PROTECTING OUR CHILDREN
As this country continues to struggle with the latest school shooting, the natural focus is on how to keep our children safe. Unfortunately, there is no way to guarantee that some deranged person will not kill or maim an innocent victim whether it is with a gun, bomb or driving into a crowd. While the debate rages on about gun control (with nothing accomplished) greater threats to our children’s well being just continue to grow. These threats reside in our homes, too often at the very center of our daily lives. We embrace the threat, pass it on to our children, and are oblivious to it’s danger. It is the smart-phone, that little innocent looking device that gives our children unrestricted access to danger.
I get tired of people telling me that I am overreacting. The simple fact is that violence, anxiety, depression, promiscuity and suicide are all on the rise in our children, and I am convinced they are directly attributable to them having unmonitored access to the internet. There are websites that instruct children how to engage in the choking game, how to self injure, and how to build weapons. Websites offer the most violent video games imaginable. A parent would never knowingly invite a child to meet a sexual predator but that happens all too frequently when you allow that child to surf the internet.
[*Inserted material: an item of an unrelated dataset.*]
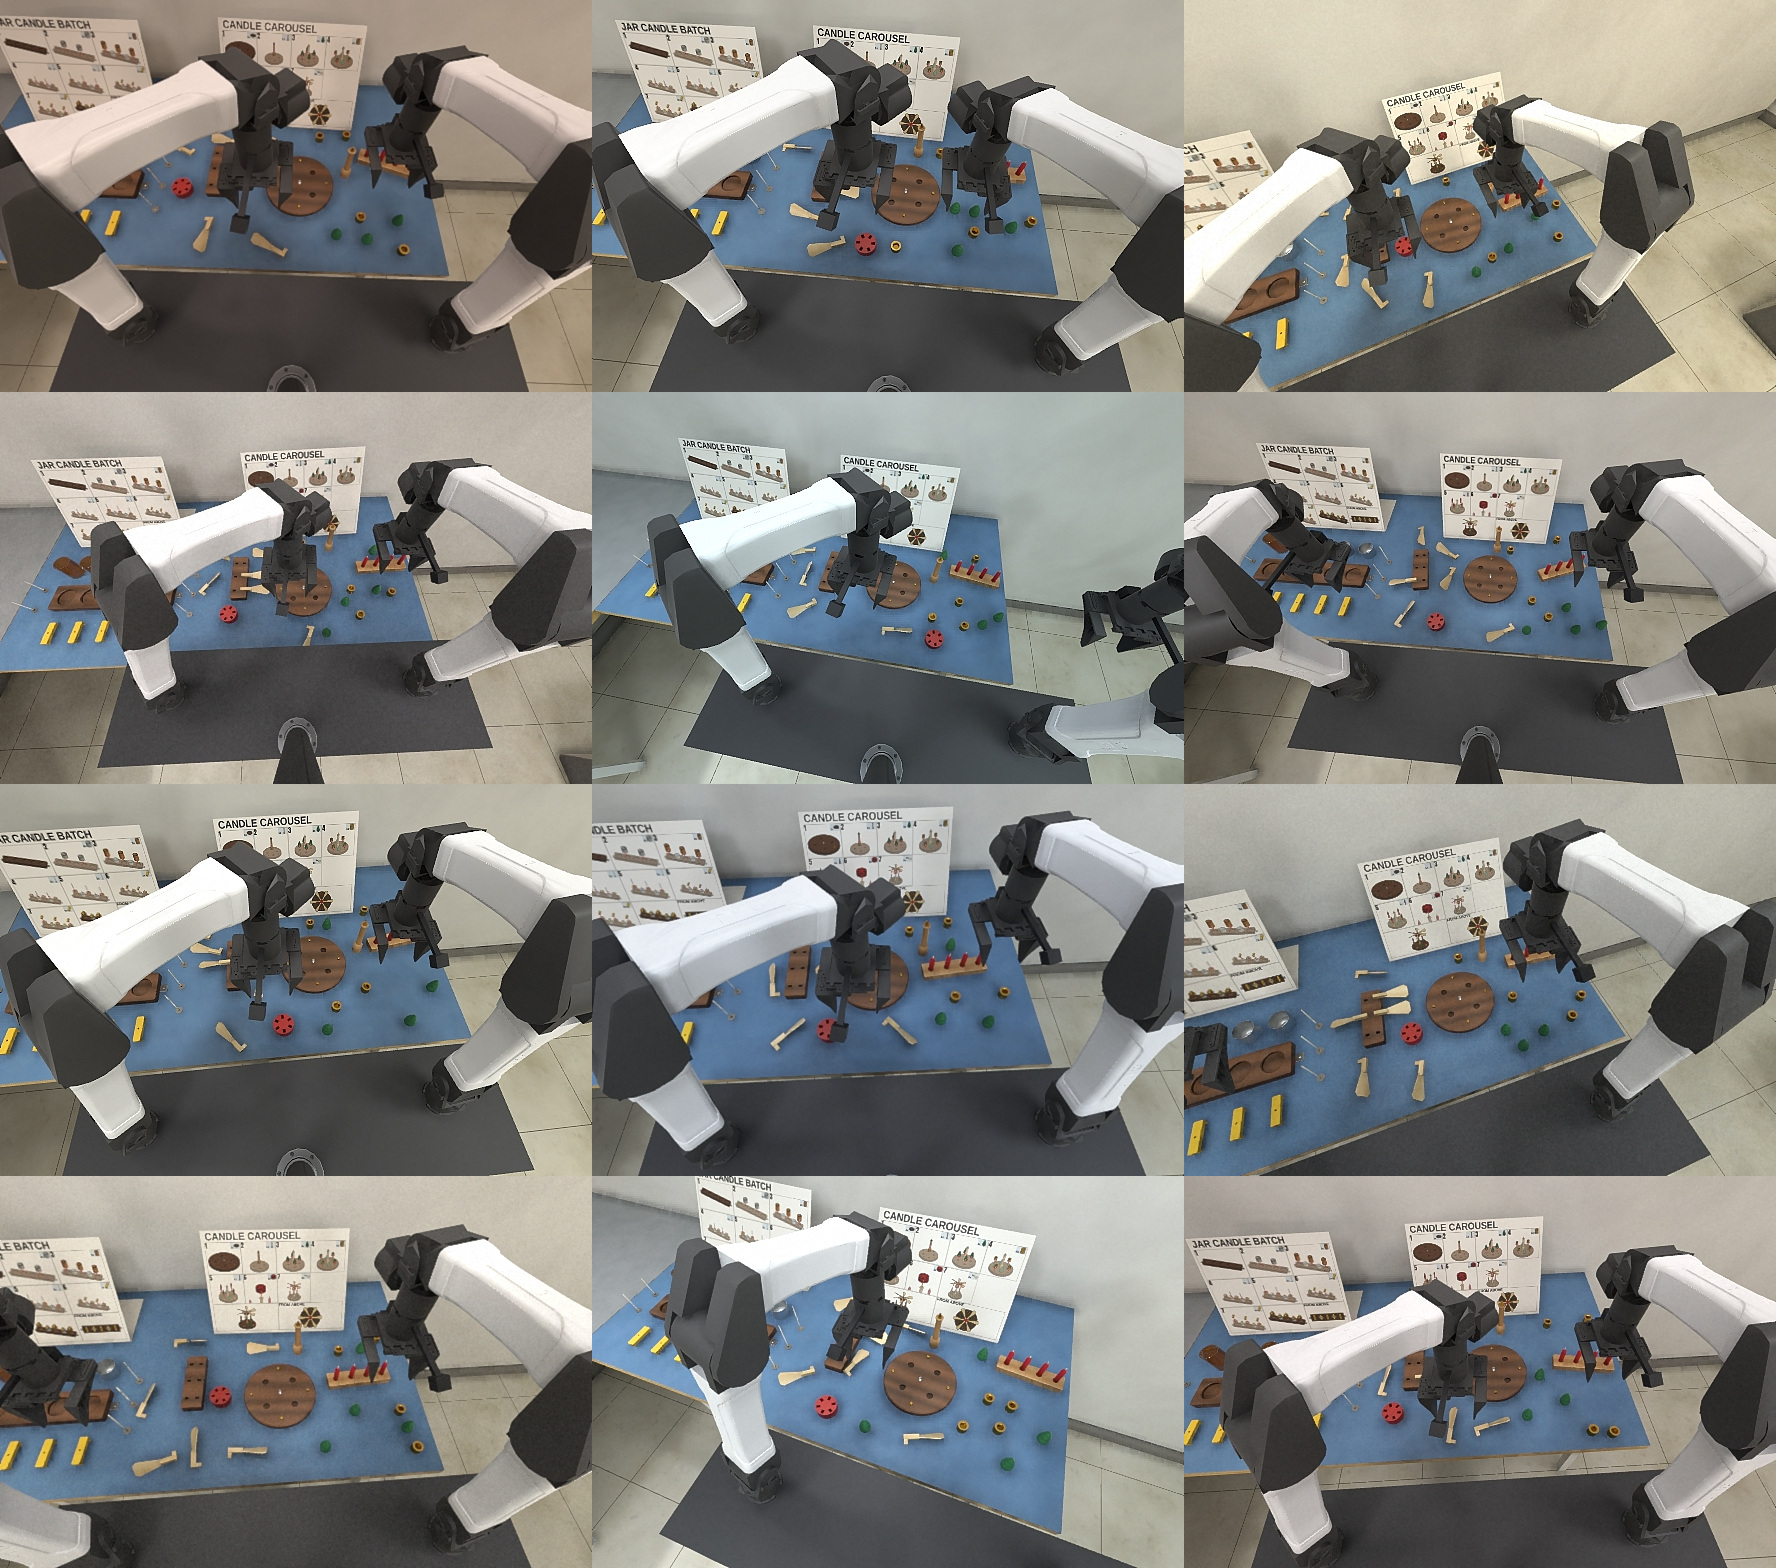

Do you really want children and teens having access to that type of information? If you are worried about their physical safety, get them a cell phone with prepaid minutes and no access to the Internet. I really don’t care what they want, it is what they need that matters. They do not need to post to Facebook, tweet, or upload pictures to Instagram (that will forever exist online) from a handheld device. Their mouths were created for communicating, not their thumbs!
I am not naïve, I realize that technology is here to stay. When I was a teen, it was hard to hide stuff from my parents. A place to hide a Playboy magazine from your parents (or brother) was a challenge to find. We couldn’t hide who are friends were. We tried to play a game of spin the bottle; sexting was not yet invented. Parenting was easier. Creating a safe environment for our children was making sure that they were home before dark and checking in with their teachers. There was a shared phone that was tied to a wall and the favorite video game was tricking your sibling into walking across the room to change a channel on the TV.
There is only one place that parents can make safe for children and that is your home environment. It is not in the government’s interest to help! They will never pass legislation which would challenge the content of the internet in order protect our kids. After all, it is a free country and contributions to their reelection campaigns by the lobbyists must not be stopped. I find it disgusting that they refuse to debate things such as gun control but when one puppy dies on an airplane, protective legislation hits the Senate floor within a day or two. I am a dog lover, but I have a problem with their priorities. So, it is up to you to protect your children, not the government.
It is tough. Even as adults, we also get seduced by the dark side of the Web. Lets be honest, we need to lead by example and put our phones in the proper place, AWAY! We need to have rules in the home that apply to everyone. How about a block of time (dinner) when everyone puts their phone away and actually talks with each other. No texting or social media allowed. You will discover that real human contact can actually be rewarding. Your children will feel more valued when you are looking at their face rather than an IPhone screen!
Next radical idea, how about NO internet service on your child’s phone? Don’t fall victim to the age old, “all my friends have it”. Better to listen to the whining than to come home and find your child a victim of the internet. I know that they need the internet for school but that can be easily accomplished by a computer in your home’s public space. They do not need it in their pocket (or purse).
Parents, when you decide that they are mature enough to have access to the internet, it is your DUTY to be nosy! Forget privacy concerns, you must be a techno cop! They should not be allowed any internet activity that you cannot check up on.
The only place that you can make safe for your children is within the home and family. It is far more difficult than a few decades ago but the dangers are more numerous and intense than they have ever been. You are the positive influence that can protect them from the negative influence of the web. The stakes are high and parenting techniques must change to meet the evolving technology if our children are to be safe. I pray for your success, the welfare of our children (and society) depends on you. May God bless your efforts!
Grandad Pete, that was great. I’m no longer a person raising children in this environment and would only add my two cents to say, tough love means you have to let them know you are doing all this restricting because you love them and don’t what them to suffer the consequences of dumb parents. Keep the faith, T
Your two cents are very valuable!
The older I get the more I put in my “two cents.” Maybe I should start a blog called “MY TWO CENTS?” Keep up the clear vision of what is right and wrong with our times…LOVE, T
It would be a great one!
I’ll bow to your expertise in the field of social commentary and stick to my world of broken bones…there is more now to my world, as you know.
I agree. I was all over my daughters phone computer friends and the music SHE listened to. DID she like my nose up in her teenage life? You bet she didn’t. But I knew who, where, why and when. NOW she is a young adult has a family. And guess what , her nose is now in her daughters life. AMEN.